After you see these shoes, you won’t be forgetting them anytime soon.

“[Bill Jackson’s] has been carrying them for four years,” said Trent Mullett, the camping department expert at Bill Jackson’s adventure shop, “and since I’ve been here we’ve been selling them nonstop.”

“The sales have definitely increased year after year,” said Kristen Murphy, a customer service representative for Vibram FiveFingers.

Cassandra Lubbers, a senior anthropology major at USF, is what some may call a hippie, but also a Vibram enthusiast. She is the vice president of USF’s Rock Climbing club, and has become an avid fan of the FiveFinger shoes. They makes her bare-footed nature not only socially acceptable, but also comfortable and safe for her recreational activities.

“My first opinion of them was that they looked like gorilla toe socks, but they were intriguing and unique,” said Lubbers, who first learned about the Vibram shoes three years ago from her boyfriend.

While a handful of people in the Rock Climbing club wear the FiveFinger shoes, Lubbers did note that she sees more and more of these unique shoes at USF everyday. “I have seen a lot more people wearing them,” said Lubbers, “not necessarily for the right reasons though. More to look cool.”

Besides the aesthetic differences, Vibram shoes are created differently to help improve balance and release unnecessary stress on the spine by forcing you to walk on the balls of your feet. Since your foot is no longer bound in a single position, you have free range of motion that feels natural. “They also help decrease shin splints when running,” said Mullett.

The Vibram shoes sizes are also far more specific than other shoes. A person’s optimal shoe size is determined by an actual measurement of the foot down to one-fourth of an inch so the shoe will fit like a second skin.
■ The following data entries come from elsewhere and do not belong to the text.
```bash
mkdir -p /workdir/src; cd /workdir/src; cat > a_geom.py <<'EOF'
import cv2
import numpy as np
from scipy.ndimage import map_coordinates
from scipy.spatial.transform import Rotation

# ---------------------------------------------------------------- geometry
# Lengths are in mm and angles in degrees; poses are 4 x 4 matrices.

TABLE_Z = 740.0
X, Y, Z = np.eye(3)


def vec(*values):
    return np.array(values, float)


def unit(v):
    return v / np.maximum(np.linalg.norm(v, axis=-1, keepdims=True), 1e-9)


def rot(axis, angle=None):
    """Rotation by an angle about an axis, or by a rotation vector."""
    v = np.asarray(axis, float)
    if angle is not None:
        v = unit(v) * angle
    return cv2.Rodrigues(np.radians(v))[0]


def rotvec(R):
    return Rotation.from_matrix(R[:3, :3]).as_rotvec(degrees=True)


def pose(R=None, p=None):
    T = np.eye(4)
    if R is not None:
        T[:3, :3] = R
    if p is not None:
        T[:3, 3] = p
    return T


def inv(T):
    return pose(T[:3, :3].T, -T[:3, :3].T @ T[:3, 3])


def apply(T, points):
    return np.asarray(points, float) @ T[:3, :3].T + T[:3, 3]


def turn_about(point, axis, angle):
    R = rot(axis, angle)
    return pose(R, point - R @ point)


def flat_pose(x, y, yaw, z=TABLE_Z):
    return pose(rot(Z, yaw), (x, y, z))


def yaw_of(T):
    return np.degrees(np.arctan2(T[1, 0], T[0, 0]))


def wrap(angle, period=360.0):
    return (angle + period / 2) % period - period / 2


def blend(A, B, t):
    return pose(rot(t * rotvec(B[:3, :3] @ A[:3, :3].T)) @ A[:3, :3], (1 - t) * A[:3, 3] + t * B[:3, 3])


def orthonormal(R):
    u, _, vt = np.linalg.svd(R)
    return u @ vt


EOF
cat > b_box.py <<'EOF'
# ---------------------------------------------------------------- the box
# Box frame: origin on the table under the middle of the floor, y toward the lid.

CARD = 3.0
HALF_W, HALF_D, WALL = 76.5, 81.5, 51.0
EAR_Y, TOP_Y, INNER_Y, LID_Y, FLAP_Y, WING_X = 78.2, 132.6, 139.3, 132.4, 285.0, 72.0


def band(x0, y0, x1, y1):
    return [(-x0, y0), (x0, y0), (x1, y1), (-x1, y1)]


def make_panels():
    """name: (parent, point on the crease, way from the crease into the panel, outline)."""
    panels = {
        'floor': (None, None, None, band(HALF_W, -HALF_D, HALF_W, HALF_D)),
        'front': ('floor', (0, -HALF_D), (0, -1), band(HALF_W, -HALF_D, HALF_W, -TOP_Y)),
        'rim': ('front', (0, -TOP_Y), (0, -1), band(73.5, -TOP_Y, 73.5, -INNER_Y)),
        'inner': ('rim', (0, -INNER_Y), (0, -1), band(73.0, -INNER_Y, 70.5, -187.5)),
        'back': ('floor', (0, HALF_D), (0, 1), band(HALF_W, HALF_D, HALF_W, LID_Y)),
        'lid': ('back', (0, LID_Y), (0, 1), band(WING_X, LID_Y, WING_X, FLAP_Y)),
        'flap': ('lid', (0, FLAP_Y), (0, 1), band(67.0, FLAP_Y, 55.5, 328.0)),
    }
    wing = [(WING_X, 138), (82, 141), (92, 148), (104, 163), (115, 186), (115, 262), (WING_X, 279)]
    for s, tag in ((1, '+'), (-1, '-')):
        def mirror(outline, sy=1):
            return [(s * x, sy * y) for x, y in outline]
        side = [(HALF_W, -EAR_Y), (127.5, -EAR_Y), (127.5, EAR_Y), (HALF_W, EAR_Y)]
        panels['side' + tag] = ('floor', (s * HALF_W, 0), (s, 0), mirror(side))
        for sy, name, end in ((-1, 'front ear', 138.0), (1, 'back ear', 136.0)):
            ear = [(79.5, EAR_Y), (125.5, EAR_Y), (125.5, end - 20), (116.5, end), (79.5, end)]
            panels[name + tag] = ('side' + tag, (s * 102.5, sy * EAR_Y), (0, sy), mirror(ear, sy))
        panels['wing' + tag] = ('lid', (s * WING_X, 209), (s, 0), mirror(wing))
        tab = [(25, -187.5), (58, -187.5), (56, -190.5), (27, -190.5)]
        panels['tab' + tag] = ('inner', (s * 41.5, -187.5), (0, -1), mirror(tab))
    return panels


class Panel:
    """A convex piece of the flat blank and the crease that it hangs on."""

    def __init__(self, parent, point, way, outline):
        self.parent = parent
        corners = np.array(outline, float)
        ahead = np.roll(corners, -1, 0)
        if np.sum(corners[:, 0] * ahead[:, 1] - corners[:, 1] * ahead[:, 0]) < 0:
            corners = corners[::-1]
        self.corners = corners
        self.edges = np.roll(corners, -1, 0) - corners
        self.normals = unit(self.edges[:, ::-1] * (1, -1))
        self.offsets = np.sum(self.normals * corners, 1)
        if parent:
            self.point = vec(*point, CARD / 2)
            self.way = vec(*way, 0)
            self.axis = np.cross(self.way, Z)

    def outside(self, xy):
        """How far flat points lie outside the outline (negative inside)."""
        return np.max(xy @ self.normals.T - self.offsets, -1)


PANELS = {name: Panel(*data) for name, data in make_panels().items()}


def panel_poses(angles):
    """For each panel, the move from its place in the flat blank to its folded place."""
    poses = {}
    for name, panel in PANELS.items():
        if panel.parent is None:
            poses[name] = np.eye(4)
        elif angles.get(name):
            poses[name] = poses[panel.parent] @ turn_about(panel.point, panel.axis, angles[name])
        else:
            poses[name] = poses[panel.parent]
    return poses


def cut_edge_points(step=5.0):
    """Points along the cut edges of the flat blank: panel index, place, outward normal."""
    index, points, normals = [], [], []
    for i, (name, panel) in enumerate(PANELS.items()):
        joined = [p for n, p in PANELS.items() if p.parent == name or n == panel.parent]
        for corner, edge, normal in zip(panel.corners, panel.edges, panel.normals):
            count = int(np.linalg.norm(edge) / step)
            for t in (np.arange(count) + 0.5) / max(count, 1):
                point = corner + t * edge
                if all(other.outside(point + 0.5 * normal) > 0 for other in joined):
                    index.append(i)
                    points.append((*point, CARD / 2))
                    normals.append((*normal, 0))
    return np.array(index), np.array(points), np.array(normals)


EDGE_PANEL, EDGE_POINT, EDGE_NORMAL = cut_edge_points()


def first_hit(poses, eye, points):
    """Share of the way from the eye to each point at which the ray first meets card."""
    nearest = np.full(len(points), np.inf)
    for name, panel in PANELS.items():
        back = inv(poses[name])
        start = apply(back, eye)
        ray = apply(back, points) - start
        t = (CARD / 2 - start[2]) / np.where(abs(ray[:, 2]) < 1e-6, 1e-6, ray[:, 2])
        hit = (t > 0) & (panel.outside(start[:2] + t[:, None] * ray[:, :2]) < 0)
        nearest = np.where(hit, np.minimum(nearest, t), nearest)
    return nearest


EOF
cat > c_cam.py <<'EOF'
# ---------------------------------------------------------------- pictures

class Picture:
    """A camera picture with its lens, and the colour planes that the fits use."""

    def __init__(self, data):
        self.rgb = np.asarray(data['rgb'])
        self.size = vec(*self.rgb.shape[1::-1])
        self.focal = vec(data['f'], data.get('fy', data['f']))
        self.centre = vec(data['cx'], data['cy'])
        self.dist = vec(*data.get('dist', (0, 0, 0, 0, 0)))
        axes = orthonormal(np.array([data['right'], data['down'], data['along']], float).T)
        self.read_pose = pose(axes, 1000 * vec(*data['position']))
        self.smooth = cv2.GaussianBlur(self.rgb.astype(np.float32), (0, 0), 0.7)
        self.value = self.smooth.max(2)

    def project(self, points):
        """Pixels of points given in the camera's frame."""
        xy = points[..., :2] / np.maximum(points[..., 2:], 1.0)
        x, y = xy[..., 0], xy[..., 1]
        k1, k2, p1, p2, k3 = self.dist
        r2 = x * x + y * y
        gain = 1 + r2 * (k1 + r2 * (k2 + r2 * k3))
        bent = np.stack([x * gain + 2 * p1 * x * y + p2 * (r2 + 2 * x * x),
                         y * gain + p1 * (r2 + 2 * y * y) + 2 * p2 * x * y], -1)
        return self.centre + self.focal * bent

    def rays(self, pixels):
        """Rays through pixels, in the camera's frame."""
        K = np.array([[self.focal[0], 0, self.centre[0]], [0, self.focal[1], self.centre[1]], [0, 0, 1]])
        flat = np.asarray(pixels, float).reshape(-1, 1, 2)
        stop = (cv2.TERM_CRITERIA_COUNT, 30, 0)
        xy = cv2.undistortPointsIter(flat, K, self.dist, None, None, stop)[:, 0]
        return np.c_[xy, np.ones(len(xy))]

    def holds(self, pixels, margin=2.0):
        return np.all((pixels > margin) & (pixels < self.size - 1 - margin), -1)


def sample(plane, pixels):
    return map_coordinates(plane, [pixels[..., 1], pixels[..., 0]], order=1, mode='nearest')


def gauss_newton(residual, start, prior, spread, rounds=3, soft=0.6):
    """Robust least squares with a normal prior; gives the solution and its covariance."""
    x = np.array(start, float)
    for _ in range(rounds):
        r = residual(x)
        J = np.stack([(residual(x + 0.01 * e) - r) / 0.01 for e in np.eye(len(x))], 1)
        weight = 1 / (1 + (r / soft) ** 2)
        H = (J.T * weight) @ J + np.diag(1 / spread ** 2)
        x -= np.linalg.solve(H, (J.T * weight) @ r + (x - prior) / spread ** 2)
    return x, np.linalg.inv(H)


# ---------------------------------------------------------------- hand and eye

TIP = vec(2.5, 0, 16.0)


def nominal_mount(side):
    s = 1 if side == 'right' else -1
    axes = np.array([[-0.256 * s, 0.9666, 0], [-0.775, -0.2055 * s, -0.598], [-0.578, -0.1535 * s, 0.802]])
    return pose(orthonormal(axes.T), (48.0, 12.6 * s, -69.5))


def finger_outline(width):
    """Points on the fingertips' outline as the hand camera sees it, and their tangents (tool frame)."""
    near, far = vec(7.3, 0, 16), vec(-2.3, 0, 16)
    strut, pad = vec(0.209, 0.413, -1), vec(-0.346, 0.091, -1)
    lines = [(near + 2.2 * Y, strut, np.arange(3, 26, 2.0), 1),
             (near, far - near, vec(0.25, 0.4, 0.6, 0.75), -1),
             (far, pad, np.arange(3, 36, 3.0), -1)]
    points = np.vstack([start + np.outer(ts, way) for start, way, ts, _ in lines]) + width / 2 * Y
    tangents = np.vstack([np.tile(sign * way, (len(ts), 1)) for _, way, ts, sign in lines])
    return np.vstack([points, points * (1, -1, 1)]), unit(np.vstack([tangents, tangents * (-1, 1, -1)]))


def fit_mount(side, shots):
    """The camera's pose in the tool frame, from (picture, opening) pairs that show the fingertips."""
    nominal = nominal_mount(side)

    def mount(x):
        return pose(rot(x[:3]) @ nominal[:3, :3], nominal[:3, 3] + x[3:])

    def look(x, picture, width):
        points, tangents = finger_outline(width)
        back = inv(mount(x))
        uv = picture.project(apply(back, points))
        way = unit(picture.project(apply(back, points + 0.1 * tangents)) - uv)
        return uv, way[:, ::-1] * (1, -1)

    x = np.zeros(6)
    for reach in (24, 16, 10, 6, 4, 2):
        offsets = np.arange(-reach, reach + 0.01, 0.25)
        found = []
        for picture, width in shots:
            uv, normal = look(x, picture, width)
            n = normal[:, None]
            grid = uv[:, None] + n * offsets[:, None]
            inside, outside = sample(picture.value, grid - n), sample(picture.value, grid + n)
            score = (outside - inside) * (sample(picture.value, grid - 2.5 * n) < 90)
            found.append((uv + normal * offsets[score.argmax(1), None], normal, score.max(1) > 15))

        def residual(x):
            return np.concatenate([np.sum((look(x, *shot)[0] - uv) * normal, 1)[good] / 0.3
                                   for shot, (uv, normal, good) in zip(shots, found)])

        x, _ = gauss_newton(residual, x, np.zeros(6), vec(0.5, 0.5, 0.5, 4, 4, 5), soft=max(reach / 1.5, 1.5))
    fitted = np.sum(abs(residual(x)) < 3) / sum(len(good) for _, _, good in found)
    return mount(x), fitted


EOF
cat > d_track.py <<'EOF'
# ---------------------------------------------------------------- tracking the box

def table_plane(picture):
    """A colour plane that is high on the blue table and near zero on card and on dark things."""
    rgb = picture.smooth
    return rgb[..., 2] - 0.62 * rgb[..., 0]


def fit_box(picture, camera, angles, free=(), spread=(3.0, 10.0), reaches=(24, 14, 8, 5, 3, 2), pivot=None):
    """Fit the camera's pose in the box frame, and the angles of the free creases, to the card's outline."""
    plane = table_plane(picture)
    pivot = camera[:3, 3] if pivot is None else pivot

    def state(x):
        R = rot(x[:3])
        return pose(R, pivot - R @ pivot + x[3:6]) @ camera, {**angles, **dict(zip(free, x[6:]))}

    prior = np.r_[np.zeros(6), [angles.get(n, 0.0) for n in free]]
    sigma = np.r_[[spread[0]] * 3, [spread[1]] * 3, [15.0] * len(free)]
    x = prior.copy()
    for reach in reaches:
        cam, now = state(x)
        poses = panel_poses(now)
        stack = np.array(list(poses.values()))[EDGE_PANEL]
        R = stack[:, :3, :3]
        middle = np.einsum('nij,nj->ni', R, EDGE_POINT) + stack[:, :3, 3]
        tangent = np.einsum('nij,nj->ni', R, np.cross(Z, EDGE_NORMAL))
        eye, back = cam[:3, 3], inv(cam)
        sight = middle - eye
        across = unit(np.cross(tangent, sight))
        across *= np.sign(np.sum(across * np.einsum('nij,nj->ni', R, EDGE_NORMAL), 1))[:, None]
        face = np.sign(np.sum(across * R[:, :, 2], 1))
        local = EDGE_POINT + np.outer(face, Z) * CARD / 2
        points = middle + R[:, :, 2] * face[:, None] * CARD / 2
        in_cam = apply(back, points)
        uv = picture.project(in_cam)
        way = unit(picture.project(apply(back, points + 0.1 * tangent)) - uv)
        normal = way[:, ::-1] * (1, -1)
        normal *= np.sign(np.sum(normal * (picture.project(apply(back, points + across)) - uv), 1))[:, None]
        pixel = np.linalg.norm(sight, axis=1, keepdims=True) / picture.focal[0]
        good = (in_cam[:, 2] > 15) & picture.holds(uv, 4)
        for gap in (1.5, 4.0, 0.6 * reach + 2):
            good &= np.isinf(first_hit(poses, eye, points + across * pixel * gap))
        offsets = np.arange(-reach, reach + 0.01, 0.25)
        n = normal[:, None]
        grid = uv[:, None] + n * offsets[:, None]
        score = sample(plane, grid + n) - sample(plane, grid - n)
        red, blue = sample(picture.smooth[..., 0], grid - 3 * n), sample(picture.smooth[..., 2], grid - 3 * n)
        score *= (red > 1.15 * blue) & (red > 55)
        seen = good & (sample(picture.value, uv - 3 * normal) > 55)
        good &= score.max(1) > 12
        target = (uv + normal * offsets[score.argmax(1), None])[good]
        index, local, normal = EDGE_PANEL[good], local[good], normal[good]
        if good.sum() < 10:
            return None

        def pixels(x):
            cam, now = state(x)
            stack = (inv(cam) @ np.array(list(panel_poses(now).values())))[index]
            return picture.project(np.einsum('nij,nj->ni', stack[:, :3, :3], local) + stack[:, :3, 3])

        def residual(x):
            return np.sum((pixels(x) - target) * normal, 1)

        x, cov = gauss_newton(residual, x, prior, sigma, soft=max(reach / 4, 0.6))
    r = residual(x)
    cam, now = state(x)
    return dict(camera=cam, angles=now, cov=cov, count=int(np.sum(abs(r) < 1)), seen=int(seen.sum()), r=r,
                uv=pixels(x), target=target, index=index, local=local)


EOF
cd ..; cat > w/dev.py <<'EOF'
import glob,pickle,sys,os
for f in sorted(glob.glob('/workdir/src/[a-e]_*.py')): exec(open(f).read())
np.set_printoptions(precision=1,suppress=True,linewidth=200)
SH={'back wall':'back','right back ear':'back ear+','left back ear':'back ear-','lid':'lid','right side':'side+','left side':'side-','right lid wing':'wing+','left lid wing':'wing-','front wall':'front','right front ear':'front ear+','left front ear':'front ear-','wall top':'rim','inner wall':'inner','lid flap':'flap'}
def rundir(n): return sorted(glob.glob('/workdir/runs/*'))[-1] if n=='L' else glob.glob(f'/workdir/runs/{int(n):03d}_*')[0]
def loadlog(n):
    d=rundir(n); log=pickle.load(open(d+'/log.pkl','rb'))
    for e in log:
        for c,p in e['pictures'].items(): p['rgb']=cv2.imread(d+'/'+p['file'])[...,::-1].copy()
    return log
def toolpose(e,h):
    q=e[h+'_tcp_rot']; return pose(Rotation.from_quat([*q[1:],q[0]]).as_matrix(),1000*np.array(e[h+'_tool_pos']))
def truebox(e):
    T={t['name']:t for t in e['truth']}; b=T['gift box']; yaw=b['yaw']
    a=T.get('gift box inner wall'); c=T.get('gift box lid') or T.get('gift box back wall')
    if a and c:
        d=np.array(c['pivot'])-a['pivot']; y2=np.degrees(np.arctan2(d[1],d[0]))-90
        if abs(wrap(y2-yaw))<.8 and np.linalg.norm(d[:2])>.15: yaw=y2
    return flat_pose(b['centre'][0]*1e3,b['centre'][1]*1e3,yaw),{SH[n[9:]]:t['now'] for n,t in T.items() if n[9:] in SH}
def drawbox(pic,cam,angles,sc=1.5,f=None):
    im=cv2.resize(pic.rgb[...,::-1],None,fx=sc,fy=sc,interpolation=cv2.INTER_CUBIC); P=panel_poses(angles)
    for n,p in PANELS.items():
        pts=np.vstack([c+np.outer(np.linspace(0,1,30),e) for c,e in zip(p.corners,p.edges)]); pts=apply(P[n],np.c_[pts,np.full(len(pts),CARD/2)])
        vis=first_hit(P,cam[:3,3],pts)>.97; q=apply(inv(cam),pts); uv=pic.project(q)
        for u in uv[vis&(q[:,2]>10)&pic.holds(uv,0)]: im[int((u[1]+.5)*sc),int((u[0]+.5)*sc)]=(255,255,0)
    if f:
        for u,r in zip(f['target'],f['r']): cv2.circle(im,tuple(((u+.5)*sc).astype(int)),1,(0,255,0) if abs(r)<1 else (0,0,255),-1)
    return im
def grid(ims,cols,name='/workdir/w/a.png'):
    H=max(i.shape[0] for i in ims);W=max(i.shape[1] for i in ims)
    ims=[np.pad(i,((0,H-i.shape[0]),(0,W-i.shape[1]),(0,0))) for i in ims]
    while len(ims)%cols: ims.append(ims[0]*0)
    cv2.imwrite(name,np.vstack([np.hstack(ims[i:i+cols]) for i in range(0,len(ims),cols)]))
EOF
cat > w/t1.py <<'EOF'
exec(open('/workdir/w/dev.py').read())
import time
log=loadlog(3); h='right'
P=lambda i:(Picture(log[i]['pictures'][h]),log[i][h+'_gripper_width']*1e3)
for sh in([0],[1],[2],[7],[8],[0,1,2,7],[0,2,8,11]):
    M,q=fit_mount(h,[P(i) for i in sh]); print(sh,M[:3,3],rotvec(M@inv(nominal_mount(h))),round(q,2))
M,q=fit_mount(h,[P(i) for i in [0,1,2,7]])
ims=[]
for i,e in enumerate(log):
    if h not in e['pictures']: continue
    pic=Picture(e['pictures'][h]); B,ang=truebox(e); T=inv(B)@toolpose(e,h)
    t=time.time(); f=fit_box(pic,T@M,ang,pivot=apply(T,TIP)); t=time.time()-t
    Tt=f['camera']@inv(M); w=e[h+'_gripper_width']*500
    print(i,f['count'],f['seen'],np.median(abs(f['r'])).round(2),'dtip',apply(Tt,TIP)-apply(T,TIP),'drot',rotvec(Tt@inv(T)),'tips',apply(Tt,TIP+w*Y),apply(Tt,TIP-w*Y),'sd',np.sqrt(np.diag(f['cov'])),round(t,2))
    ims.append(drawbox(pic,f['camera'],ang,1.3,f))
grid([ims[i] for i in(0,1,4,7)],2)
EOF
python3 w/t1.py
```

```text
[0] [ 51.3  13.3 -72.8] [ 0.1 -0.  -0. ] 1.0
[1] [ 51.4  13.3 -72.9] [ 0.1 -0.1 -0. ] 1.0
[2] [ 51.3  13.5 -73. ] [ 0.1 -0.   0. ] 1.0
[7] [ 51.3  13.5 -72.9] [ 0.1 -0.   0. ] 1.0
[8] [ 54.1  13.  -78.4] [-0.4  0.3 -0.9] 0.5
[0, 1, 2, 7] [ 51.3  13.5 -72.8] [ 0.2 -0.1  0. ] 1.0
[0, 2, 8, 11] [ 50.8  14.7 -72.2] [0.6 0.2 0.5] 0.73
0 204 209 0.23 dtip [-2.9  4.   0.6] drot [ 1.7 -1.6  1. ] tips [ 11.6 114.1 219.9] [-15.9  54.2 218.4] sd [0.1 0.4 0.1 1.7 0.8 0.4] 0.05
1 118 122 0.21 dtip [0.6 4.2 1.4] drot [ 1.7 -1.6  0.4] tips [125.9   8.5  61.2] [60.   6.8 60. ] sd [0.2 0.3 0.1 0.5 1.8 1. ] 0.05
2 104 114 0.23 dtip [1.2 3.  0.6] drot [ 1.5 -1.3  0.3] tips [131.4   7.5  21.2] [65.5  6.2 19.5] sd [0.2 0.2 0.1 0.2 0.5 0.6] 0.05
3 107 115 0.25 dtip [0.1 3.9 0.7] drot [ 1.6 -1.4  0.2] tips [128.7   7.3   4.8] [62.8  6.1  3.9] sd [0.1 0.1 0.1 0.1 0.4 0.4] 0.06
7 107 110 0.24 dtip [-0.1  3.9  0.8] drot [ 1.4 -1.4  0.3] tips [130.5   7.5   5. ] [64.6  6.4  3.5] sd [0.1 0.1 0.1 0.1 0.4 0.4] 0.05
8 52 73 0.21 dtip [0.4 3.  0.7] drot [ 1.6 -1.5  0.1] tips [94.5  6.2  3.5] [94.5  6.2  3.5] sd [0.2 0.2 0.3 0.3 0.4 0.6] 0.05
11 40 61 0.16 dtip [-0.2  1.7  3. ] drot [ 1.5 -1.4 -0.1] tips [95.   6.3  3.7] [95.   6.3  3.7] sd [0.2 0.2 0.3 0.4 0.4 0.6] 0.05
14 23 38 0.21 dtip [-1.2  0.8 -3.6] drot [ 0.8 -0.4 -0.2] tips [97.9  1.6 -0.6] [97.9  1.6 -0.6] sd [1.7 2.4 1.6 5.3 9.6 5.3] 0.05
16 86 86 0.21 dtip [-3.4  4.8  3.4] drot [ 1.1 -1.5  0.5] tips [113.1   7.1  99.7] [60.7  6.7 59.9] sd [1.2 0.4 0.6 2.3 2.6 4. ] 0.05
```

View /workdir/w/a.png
There are even specific styles for wider feet or a higher instep.

Yet there is a small issue with the Vibram shoes: they cannot be custom made. The sizes have a vast range, but if you happen to have an unusual toe count, Vibrams cannot make you a custom SixFinger.

Unlike other work-out shoes, such as Skechers Shape-Ups, the Vibram shoes are made for outdoor activities and even have specific designs for different sports.

The Vibram “Classics” are the original everyday collection while the “Sprint” collection is made specifically for versatility and jogging. The “Flow” has thicker insulation for colder temperatures and water sports, and the KSO (Keep Stuff Out) has a razor-siped outer sole for better traction. There is also the “Treksport” designed to endure rugged outdoor terrain and the “Bikila” for high performance running. Vibram even has a line of FiveFinger shoes for kids.

“We don’t sell much of the ‘Classics’ or the ‘Sprints’,” said Mullett, “but the ‘KSO’ and ‘Kila’ are out of stock constantly.”

Not everyone sees the FiveFingers shoes as a fashionable alternative to sneakers though. “I think those shoes are hideous,” said Jacob Senkbeil, a junior biochemical major. “I don’t care if they make my feet flame-resistant, I would never wear them.”

“We have been barefoot since the beginning of humans,” said Lubbers, “and [regular] shoes do not form to your feet like Vibrams do. They are more natural, yet still protect you from garbage and debris.”

While the shoes are made thin enough to give you the sensation of being barefoot, they are made to endure rugged terrain and last for years. “They are made specifically for outdoor use,” said Mullett. “I haven’t gotten a single complaint on them since I’ve worked here.”

“I mainly wear them when I go hiking,” said Nichols, a junior business major. “They have a lot of traction and it’s seriously like being barefoot, just with bonus protection.”

Unlike other shoe fads, the Vibrams have just increased in popularity since 2008. “Crocs hit for a while and kind of died off, but these [Vibram FiveFingers] are staying strong,” said Mullett.

“I think the sales are just going to keep increasing,” agreed Murphy. All we can do is wait and see if the barefoot trend catches on, or see if our Vibrams are ultimately doomed to be thrown in the back of the closets next to our Heelys.